Like most (technology-oriented) parents, Christina and I have recorded hours and hours of Digital Video (DV) of Anya and Kyan growing and we’re still doing it now.
Digital Video (DV) requires a lot of space (of the order of 15Gb per hour!) Consequently, we edited the raw footage like mad and discarded all the crap to come up with beautiful movies (for us at least — I guess that most of you will fall asleep if you were ever subjected to them…)
Initially we only had one way to archive the movies: on VCD (No! Not DVD!) The reason is that we didn’t have DVD burners then. Of course, the quality is not great (MPEG-1 /Â 352×288 /Â 1150 kbit/s) but we personally do not care. Watching Anya discovering the world for the first time is what is important!
Then we acquired a DVD burner and shortly after we were producing our own DVDs. The quality level rose abruptly (MPEG-2 / 720×576 / around 2500 kbit/s) and we did that for years until H264 came.

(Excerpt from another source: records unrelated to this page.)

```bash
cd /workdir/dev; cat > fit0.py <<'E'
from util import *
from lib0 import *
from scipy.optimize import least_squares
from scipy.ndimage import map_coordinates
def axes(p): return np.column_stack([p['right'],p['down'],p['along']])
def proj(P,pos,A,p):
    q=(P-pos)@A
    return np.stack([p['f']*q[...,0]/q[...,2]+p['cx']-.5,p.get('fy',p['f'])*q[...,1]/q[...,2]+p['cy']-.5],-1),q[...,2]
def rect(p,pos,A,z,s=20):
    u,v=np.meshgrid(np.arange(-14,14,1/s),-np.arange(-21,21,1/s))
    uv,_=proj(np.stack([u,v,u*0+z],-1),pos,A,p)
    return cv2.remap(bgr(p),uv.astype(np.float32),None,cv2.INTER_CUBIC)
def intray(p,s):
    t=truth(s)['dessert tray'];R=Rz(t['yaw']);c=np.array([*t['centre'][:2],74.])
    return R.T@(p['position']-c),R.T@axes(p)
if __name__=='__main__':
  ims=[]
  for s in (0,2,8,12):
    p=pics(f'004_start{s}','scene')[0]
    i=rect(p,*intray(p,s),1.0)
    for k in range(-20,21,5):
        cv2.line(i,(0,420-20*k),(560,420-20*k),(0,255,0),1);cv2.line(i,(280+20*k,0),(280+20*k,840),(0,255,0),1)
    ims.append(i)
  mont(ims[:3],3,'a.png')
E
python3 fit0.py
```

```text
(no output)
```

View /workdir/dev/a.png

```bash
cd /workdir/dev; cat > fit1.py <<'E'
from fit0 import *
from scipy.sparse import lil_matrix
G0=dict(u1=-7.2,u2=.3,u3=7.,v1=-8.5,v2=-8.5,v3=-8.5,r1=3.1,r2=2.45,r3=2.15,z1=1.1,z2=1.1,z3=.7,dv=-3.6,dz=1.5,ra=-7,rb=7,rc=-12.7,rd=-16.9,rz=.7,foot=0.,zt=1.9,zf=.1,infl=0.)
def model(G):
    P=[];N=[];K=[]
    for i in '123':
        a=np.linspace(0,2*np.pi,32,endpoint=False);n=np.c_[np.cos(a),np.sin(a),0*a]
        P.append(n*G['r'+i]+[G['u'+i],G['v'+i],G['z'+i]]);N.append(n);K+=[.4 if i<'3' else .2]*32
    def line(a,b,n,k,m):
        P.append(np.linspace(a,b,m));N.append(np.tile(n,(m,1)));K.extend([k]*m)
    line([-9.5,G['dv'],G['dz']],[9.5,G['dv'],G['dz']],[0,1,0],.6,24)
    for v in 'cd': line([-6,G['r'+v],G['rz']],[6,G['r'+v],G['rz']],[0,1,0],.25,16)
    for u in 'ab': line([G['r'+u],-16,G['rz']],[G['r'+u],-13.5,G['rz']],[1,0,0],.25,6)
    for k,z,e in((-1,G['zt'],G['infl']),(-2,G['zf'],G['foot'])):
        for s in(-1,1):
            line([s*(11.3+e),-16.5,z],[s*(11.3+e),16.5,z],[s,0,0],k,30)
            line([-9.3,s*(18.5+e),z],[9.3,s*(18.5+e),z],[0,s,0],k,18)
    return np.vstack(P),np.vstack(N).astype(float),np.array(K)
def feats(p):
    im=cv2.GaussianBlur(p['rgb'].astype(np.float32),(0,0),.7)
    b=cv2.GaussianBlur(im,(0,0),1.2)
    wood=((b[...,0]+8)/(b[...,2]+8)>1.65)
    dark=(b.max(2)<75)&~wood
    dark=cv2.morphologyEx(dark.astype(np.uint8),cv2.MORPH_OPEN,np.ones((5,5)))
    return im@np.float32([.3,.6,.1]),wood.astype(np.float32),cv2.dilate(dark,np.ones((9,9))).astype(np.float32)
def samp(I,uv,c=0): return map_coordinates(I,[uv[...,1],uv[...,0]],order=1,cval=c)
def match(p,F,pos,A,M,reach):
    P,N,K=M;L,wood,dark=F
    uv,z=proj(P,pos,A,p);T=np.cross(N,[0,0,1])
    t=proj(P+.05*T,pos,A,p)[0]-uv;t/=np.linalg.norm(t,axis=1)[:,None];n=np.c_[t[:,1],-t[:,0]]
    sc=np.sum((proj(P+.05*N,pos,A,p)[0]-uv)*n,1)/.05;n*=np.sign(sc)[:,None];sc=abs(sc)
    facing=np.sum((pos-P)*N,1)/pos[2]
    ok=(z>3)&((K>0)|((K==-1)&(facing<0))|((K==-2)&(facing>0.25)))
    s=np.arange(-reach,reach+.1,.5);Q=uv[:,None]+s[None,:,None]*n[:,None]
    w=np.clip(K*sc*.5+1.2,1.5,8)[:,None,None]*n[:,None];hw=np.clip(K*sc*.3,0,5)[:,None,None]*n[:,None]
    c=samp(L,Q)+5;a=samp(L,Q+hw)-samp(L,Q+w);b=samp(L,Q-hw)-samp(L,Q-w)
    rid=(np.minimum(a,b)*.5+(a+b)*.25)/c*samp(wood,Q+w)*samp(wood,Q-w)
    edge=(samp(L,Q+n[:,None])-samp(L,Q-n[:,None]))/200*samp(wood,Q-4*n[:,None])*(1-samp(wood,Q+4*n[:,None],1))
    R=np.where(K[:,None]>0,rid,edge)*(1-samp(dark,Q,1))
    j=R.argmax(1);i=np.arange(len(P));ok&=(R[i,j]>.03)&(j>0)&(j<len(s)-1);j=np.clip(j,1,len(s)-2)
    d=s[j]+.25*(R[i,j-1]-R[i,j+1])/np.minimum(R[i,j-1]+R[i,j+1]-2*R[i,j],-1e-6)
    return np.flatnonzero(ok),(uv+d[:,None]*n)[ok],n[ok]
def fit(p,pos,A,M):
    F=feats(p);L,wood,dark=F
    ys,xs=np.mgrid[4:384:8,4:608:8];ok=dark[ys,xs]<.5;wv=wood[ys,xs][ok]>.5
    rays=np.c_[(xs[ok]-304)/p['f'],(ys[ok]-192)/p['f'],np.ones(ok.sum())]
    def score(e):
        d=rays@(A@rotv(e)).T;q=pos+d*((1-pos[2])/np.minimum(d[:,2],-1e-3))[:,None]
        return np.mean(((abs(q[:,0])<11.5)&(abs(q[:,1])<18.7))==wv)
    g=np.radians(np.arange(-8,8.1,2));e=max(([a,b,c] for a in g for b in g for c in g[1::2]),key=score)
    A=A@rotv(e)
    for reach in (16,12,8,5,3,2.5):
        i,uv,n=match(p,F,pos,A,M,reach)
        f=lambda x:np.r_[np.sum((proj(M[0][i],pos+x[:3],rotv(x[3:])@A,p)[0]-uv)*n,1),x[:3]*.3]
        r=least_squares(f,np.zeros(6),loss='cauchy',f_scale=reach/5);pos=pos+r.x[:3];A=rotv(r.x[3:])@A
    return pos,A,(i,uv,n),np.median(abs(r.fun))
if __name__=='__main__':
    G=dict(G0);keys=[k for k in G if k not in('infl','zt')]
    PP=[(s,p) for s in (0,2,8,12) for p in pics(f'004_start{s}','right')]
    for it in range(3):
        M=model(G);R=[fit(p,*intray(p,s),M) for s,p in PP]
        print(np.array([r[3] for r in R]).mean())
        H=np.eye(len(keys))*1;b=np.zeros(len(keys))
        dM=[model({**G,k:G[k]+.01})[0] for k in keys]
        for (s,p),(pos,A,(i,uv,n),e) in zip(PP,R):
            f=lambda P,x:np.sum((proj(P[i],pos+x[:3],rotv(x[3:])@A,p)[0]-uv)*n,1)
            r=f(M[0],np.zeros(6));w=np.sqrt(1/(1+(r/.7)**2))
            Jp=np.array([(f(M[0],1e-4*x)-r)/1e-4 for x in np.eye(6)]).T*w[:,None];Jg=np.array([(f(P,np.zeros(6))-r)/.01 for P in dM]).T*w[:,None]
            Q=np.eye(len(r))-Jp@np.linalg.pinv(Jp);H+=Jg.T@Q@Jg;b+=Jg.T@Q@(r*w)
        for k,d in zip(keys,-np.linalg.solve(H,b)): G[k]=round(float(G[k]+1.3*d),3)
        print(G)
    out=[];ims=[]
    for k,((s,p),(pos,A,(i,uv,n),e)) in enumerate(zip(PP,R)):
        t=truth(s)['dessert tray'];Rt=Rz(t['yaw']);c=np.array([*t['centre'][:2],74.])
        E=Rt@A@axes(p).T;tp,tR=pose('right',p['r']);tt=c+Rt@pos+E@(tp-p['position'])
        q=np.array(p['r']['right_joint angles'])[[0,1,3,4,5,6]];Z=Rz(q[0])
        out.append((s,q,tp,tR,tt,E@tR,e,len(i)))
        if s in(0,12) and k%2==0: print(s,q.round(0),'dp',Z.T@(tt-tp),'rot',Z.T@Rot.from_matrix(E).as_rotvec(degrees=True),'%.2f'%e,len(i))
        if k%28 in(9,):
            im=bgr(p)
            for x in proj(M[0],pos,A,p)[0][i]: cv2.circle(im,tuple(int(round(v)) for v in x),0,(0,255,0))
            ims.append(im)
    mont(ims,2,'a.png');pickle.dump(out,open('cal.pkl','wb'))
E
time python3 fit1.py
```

H264 is the new MPEG-4 Part 10 video compression standard which has become pervasive since its adoption by Apple, Sony, Nokia and the Blu-ray Disc Association. Consequently, this year, Christina and I stopped creating DVDs and started rendering our movies to H264 at 720×576 and 1500 kbit/s.
The big decision
Two weeks ago, Christina and I decided that having VCDs, DVDs and H264 Quicktime movies on my MacBook was going to hurt us in the long run. I did a little bit of investigation and realized that we had to convert all our VCDs and DVDs to H264. We settled on using HandBrake to do the conversion because, well, it’s excellent and open source.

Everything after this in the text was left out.